Judá ha podido escapar del desastre gracias a la declaración de vasallaje del rey Ajaz. Pero el precio ha sido caro, pues además de pagar un elevado tributo, que repercute sobre el pueblo, sobre los pobres, Ajaz se ha visto forzado a aceptar la religión del vencedor y, en consecuencia, a fomentar la idolatría (cfr. 2Re.16; Is.2; Miq.5). Su hijo Ezequías, orientado por Isaías, trata de rectificar realizando una amplia reforma religiosa que inevitablemente debía conducir a la rebelión contra Asiria; cuando esta se lleva a cabo, Jerusalén es liberada prodigiosamente del inminente castigo de Senaquerib (2Re.18-19; 2Cron.29,31; Is.14,24-27; 17,12-14). Su hijo Manasés se somete de nuevo a Asiria, llevando el paganismo a su máximo esplendor en Judá (2Re.21,3-7) y quedando como prototipo de rey impío, causante de la destrucción del reino un siglo más tarde.

Cuando sube al trono Josías, nieto de Manasés, Asiria está a punto de caer bajo el poder del nuevo imperio babilónico. La situación permite a Judá recuperar la independencia plena e incluso extender sus dominios al antiguo reino del Norte. Más aún, realiza una amplia y profunda reforma religiosa de acuerdo con el recién descubierto «Libro de la Ley» (Deuteronomio) (año 622), celebrando la pascua con gran esplendor y renovando la alianza con Yahveh (2Re. 22-23; 2Cron.34-35). Esta reforma fue alentada y guiada por Sofonías y Jeremías.

En la época inmediatamente anterior al exilio destaca el profeta Jeremías entre sus contemporáneos Sofonías, Nahum y Habacuc. De familia sacerdotal, Jeremías nace cerca de Jerusalén hacia el año 645. De rica sensibilidad y piedad auténtica y sincera, es llamado por Yahveh el año 627, ejerciendo su ministerio con una fidelidad ejemplar en medio de toda clase de sufrimientos. Obligado a profetizar calamidades contra su propia patria, se ve cruelmente perseguido, pero no deja de anunciar las palabras de Yahveh. Aunque su vida parece terminar en el fracaso total, su influjo fue enorme en la época del exilio y después del exilio, siendo el impulsor de una religión más auténtica -la espiritualidad de los pobres de Yahveh- y el anunciador de la nueva alianza.

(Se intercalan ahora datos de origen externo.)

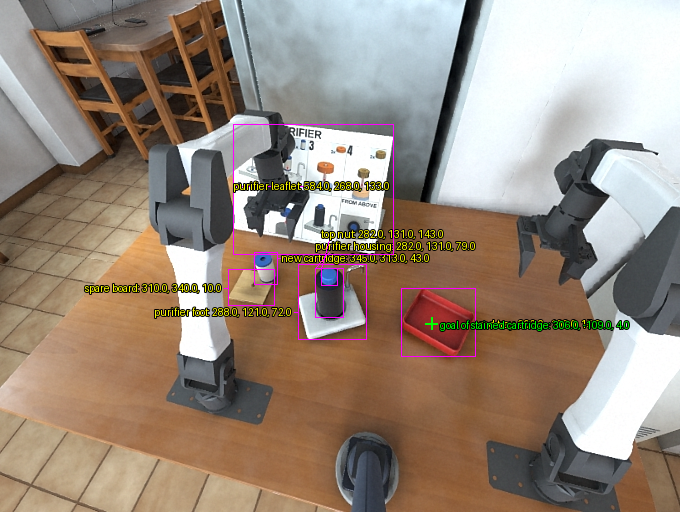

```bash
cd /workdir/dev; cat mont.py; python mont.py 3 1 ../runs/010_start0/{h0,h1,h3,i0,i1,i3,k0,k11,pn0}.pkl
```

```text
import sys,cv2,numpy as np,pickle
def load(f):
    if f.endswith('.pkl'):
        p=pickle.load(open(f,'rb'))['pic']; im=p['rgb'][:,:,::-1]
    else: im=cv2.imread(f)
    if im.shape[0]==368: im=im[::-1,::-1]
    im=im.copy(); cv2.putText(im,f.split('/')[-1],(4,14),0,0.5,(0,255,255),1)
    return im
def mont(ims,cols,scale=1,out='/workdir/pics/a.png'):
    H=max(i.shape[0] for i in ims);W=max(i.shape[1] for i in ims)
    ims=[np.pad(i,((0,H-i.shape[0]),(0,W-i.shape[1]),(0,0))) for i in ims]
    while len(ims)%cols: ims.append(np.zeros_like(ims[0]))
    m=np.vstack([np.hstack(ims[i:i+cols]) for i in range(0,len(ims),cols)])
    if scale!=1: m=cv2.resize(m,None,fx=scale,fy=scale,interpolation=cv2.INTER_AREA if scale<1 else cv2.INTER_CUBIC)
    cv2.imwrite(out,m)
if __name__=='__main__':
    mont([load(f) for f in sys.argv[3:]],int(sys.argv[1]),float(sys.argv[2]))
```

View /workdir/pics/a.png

Con la muerte del rey Josías, Judá se precipita rápidamente hacia la ruina. Babilonia está en todo su apogeo, pero los ineptos reyes de Judá se rebelan una y otra vez contra ella, confiando en la ayuda de Egipto que nunca llega. Finalmente Nabucodonosor se verá obligado a someter a Judá y a deportar una parte escogida de su población, llegando incluso a destruir Jerusalén y el templo de Salomón. Entre los deportados irá un sacerdote que años después se constituirá en el guía espiritual del pueblo en el exilio: Ezequiel.


2.- Identidad y misión del profeta

A menudo se tiene la idea de que el profeta es alguien que predice el futuro. De hecho es cierto que algunos profetas de Israel predijeron acontecimientos humanamente imprevisibles que se cumplieron muchos años más tarde. Pero lo propio del profeta es hablar en nombre de Yahveh. El profeta es esencialmente la «boca de Yahveh» (v. Jer. 15, 19; Is. 30,2), el órgano o instrumento a través del cual Dios manifiesta a los hombres su palabra. Lo mismo si predice el futuro que si realiza cualquier otro anuncio, lo decisivo es que Dios mismo pone sus palabras en la boca del profeta (Jer.1,9; Éx. 4,12).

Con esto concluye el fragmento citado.